The WLTP still needs to do its part. The official CO2 emission values of the WLTP type approval are “more representative than the actual values of the previous test procedure”, the International Council for Clean Transportation (ICCT) points out in a recently published report. “Our analysis shows a divergence of 7.7% for WLTP in 2018 compared to 32.7%” of the first procedure in force, but “the gap between real and official CO2 emissions has increased by more than 80% in the 5 years since the introduction of WLTP, reaching 14.1% in 2022“, stress the authors.

To arrive at these figures, the ICCT analysed the car emissions data reported by the European Environment Agency (EEA) and compared them with information on fuel consumption in real conditions from more than 160,000 cars with endothermic and hybrid engines.

These figures confirm the alarm the EU Court of Auditors launched last week.
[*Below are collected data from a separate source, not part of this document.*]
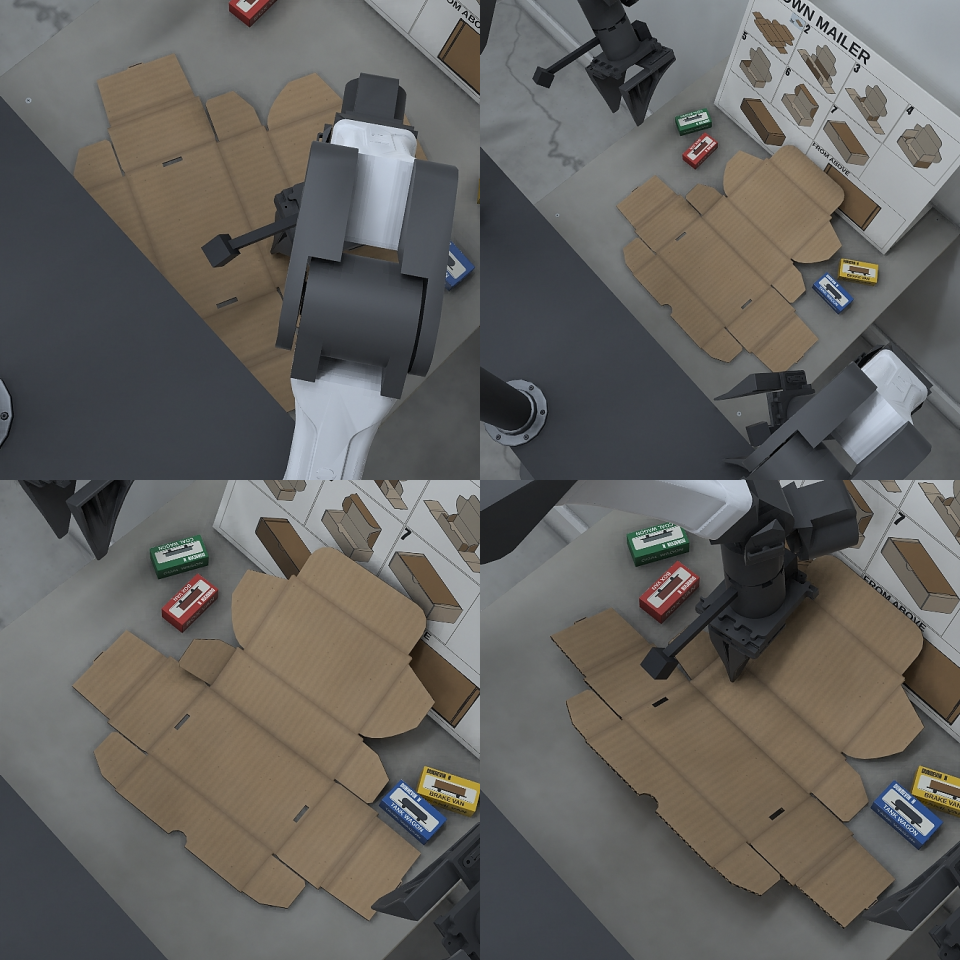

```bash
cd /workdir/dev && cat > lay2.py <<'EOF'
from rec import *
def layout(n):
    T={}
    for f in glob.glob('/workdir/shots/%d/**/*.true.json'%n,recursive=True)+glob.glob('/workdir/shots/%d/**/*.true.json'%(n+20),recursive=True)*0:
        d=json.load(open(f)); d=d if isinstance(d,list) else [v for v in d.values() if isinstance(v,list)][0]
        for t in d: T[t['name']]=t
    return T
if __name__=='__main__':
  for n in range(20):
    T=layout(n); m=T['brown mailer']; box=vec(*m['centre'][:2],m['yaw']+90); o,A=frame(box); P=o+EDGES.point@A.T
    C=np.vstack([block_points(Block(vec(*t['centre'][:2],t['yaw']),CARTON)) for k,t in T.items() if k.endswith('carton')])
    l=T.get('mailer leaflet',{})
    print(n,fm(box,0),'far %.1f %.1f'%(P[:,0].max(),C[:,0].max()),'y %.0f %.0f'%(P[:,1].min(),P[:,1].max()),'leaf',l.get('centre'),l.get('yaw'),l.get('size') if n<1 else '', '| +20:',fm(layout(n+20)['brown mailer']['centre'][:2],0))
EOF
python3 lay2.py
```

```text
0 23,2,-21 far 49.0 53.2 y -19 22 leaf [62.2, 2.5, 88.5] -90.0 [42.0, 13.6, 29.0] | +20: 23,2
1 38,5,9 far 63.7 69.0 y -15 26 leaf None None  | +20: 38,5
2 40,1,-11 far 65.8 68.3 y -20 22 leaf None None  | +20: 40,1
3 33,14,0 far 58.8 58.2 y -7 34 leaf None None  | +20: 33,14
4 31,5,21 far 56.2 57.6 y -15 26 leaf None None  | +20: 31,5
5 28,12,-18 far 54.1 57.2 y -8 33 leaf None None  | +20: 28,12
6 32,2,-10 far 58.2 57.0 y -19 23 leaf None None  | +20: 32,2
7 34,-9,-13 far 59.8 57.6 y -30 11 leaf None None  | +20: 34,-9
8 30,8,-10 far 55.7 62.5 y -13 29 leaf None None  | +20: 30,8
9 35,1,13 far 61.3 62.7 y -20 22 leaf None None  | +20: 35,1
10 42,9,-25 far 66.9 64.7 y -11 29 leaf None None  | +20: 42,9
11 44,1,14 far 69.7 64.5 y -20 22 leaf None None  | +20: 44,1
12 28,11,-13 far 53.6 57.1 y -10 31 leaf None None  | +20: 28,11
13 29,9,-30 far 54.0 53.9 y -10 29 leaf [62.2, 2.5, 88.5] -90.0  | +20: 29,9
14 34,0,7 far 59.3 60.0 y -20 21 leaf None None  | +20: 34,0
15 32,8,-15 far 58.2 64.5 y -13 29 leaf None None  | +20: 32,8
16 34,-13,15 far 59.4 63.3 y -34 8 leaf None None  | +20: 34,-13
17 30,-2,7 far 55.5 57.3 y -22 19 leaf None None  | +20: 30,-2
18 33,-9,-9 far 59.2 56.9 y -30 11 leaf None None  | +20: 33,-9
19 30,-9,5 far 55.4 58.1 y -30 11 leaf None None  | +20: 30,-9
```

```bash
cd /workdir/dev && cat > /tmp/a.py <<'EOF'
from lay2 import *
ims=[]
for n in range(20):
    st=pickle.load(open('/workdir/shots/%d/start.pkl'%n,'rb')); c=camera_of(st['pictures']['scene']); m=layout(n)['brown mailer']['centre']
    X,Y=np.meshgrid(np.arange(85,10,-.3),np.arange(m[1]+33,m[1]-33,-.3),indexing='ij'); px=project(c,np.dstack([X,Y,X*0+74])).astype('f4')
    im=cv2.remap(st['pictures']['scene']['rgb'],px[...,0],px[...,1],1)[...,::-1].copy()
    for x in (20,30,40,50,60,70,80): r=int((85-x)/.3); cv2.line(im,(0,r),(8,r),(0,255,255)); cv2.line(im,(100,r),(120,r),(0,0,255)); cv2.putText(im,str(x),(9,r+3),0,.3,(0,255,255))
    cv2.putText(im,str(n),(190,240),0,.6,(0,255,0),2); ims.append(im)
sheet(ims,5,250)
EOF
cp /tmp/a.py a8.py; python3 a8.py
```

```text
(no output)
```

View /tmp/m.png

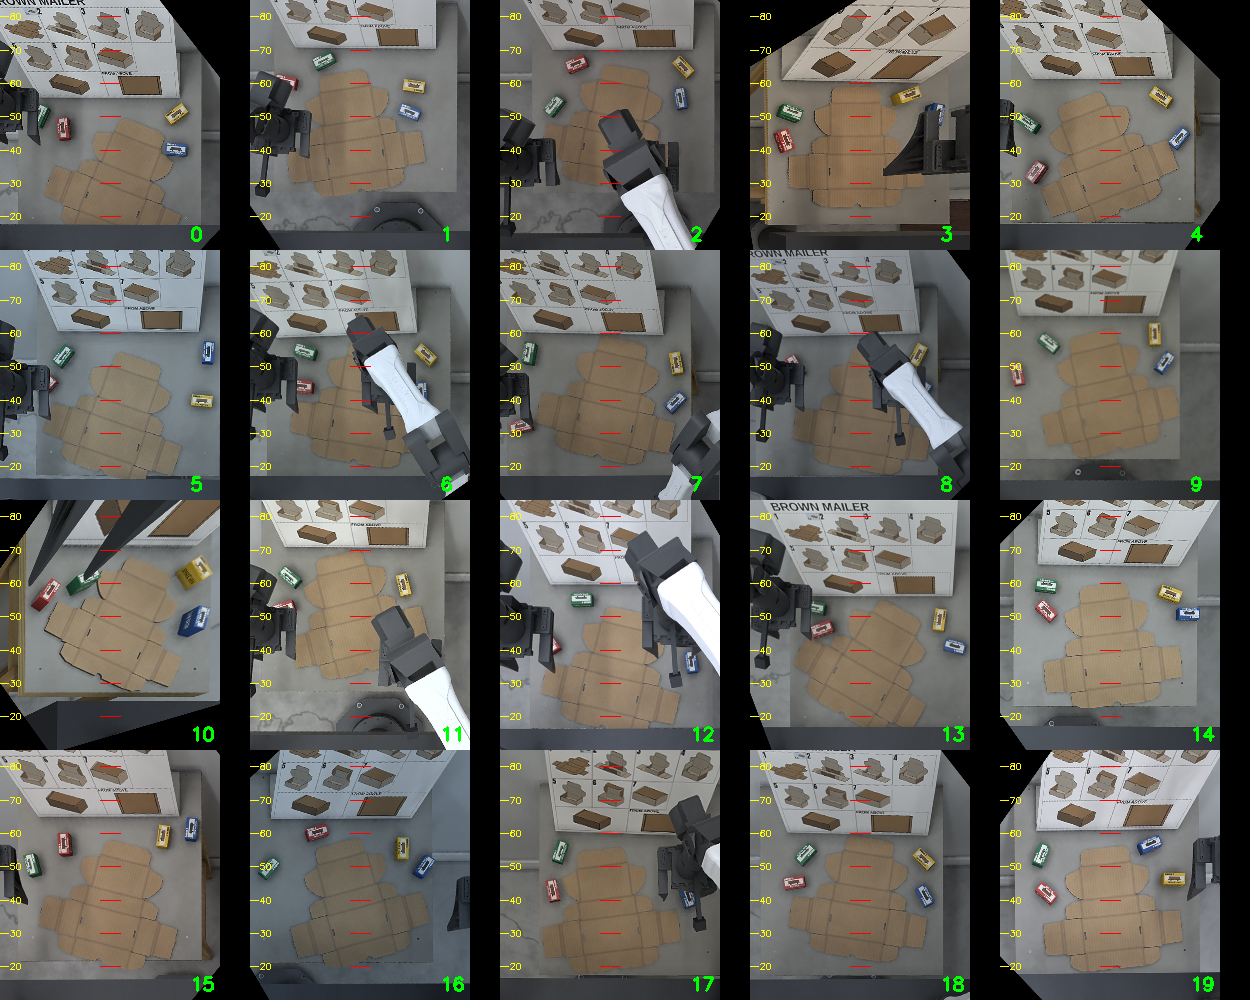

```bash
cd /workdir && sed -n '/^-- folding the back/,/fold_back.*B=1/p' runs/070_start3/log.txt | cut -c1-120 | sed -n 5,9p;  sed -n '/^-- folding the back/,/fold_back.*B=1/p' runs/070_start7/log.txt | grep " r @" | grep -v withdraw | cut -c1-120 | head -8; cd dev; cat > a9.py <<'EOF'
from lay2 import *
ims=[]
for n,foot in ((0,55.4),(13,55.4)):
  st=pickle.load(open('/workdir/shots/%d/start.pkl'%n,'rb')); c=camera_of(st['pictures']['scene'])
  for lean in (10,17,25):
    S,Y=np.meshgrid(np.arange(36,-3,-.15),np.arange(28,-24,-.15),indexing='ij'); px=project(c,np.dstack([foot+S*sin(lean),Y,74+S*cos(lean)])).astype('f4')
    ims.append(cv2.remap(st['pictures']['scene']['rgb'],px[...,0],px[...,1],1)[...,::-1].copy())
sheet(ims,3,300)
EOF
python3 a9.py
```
From 2010 to today the real emissions of endothermic cars – which still represent about 75% of the new registrations – have not decreased, wrote the EU auditors. For diesel, the curve is flat, while for petrol vehicles, there is a marginal decrease of 4.6%. According to the ICCT report, according to WLTP data, the values of homologated CO2 emissions of cars decreased by 7.3% between 2018 and 2022, while emissions in real driving conditions decreased by only 2.3% during the same period.

This growing gap reduces the effectiveness of EU CO2 standards in reducing CO2 emissions from car and van exhaust,” the ICCT said. “This is because CO2 reduction targets are implemented by setting lower targets for official CO2 emissions. The growing gap between official and real emissions, however, leads to a reduction in real-world CO2 emissions lower than expected by regulators“.